She washed the car windows in the freezing cold for me today when I
got gas on Harris st.

She still thinks she can teach me to ride a bike.

Tomorrow, she will be eleven.



What? You wanted to know about my RE appointment? Haha. Maybe another day. It was good.

Monday, December 3, 2007

warm

Yesterday, at An Event, I was reminded by a friend about walking to work. Well, how it really went was she asked, in the context of a conversation about endophins, how often I was walking, and I, somewhat shamefaced, had to admit to not very often recently. Oh, I had all the excuses - it's dark when I get up, it's hard to deal with picking up Sophie without the car, catching the bus home is too tightly scheduled and I'm too tired to walk all the way after school, blah, blah, blah.

Anyway.

I got my ass out of bed when my alarm went for for Teh Daily Temping (97.2ºF again? WTF?) instead of snoozing 4 or 5 times and was fed and out the door by 7:20. Woo and Hoo? Yep. I had Little Star on my ipod and the sky was clear. The sun was up, but things were still just pink and the park was empty as I cut through to cross over by the courthouse. All the early commuters in their mini-vans with dozing children and the construction workers rushing late in their pickups were not near as happy as I was on the sidewalk. It was Teh Cold though. Or rather, it would have been, except while at the above Event, another friend had gifted me with the warmest ever Pseudo Gloves. They are about as long as my arm, and have holes for my thumbs, and are kind of like extra sleeves. So it was cold, but I was not. Not cold in the least, a little over heated by the time I got to school, in fact.

So, yes, Woo and Hoo! I think I'll walk again tomorrow, since Sophie has crap at her school until late. Did I mention she's first chair violin? Well, she is.

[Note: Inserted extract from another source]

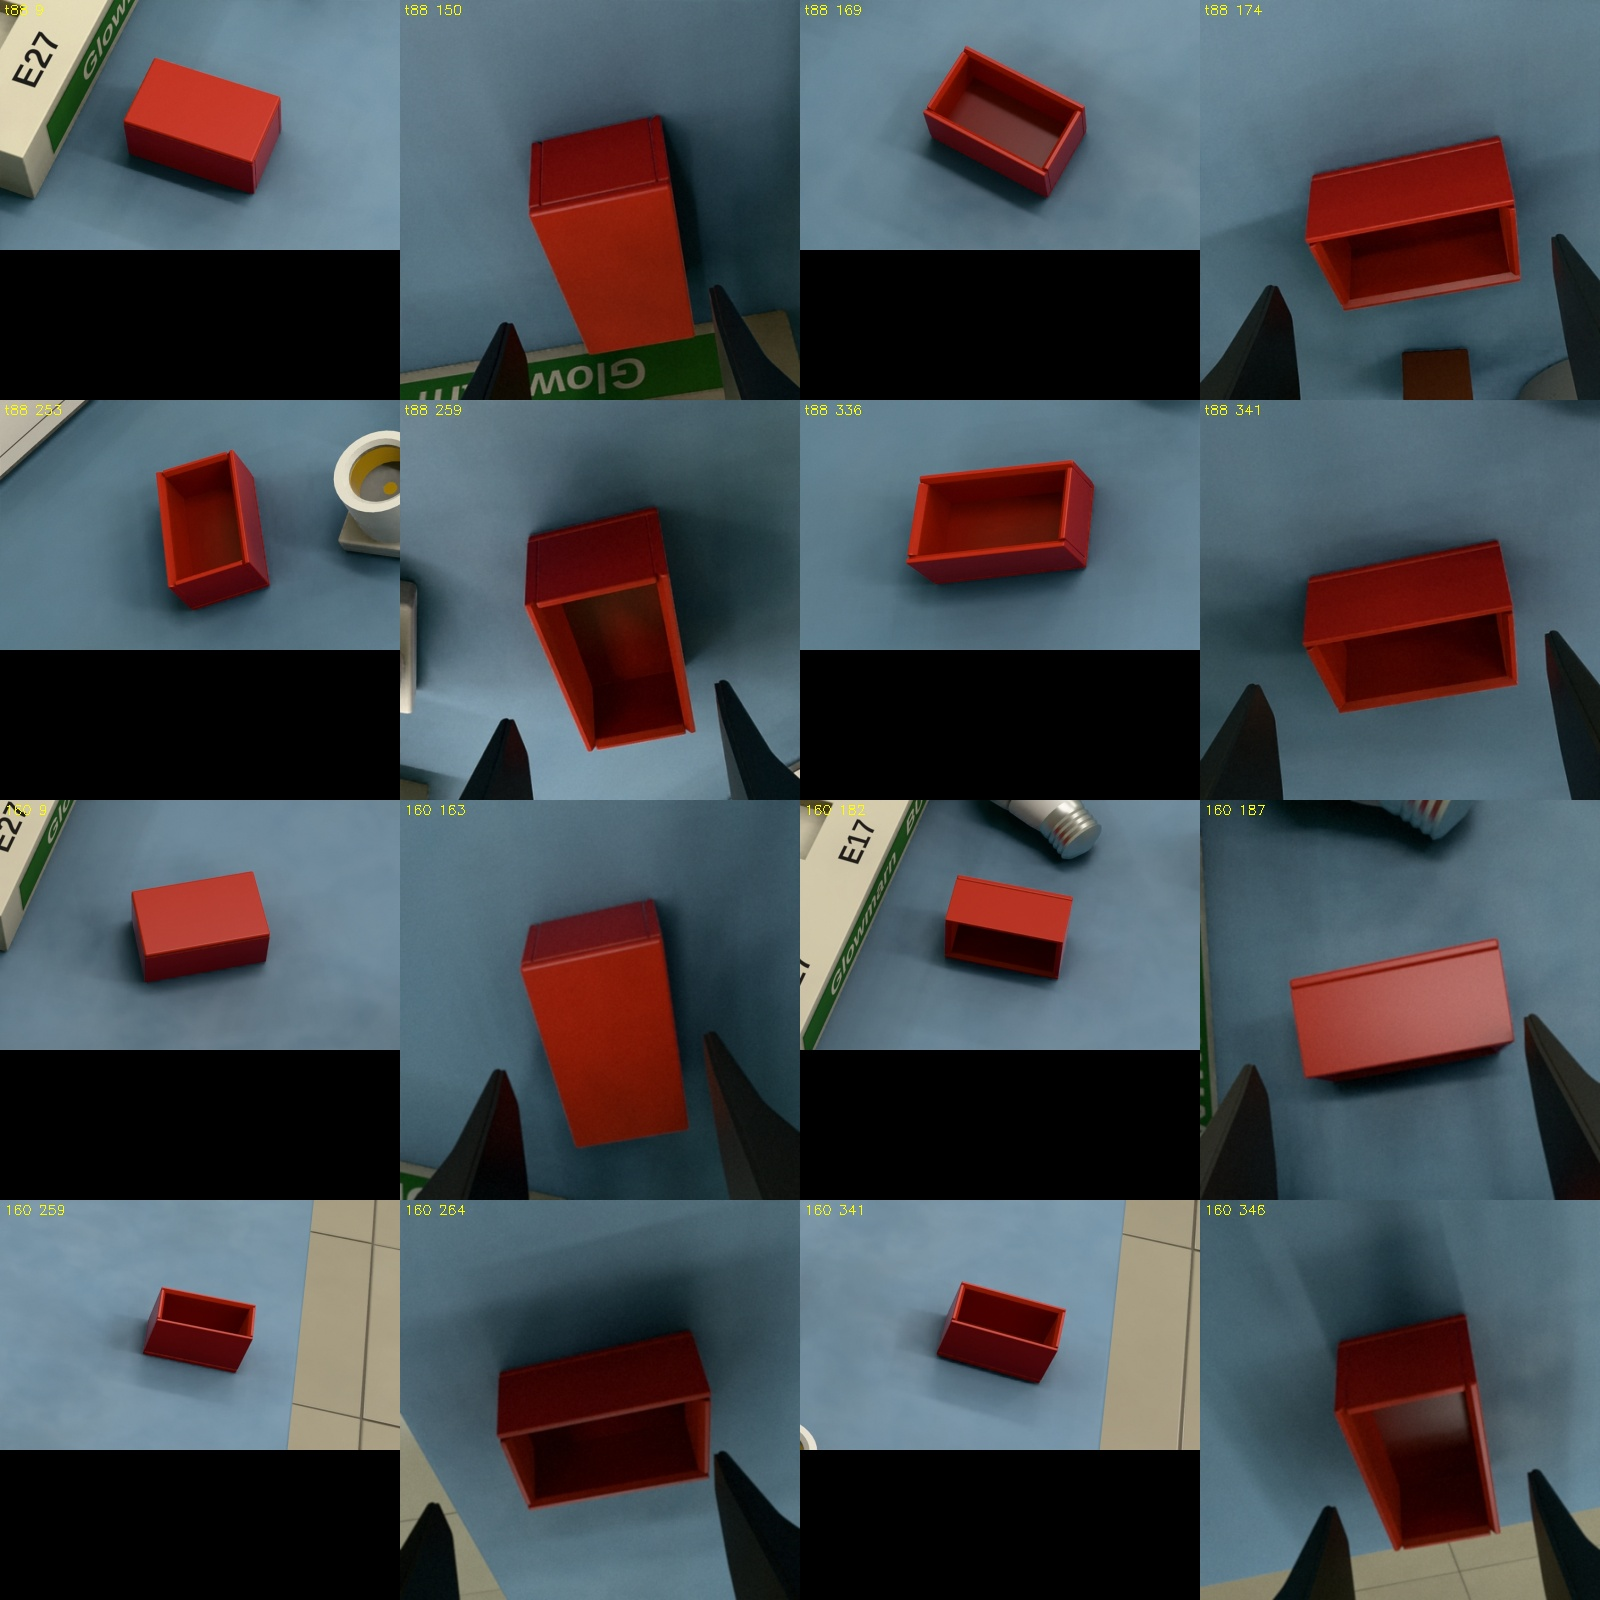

Wednesday, November 14, 2007

all the kids are doing it

Just a minute ago, Sophie, my pretend child, walked out the door. By herself, heading home. Now, I'm sure some of you are saying, "Hell, the girl's almost 12 - why is this blog-worthy?" (And I am quite sure some of you are also asking "why is this blog worthy?" And I say, "worthy of what?") But she's not ever walked quite that far alone (and really, she's not going all the way home, her mama is meeting her part way). It's not really so far - 5 long blocks - but the train tracks run diagonally between our neighborhoods and there's a construction site for a big, stupidly overpriced set of condos she has to walk around. The child has been blessed (I'm sure it feels like cursed to her sometimes) with a bounty of adults to parent her. Even though her mama works full time, she's never really had to do much by the way of spending time without an adult she trusts within shouting distance. There's her mom, and her step dad (who would do pretty much anything she wanted) and her dad and her step mom and me. So there's a lot of us. And she gets scared of things pretty easily. I am only slightly embarrassed to admit I secretly followed her part way. Not far! Really! I just walked around the corner, so I could see her when she got to the top of the hill where the construction is. She looked so tiny from that far away, with her giant backpack and her fiddle in one hand. Apparently, she made. I just called to be sure. Quit laughing.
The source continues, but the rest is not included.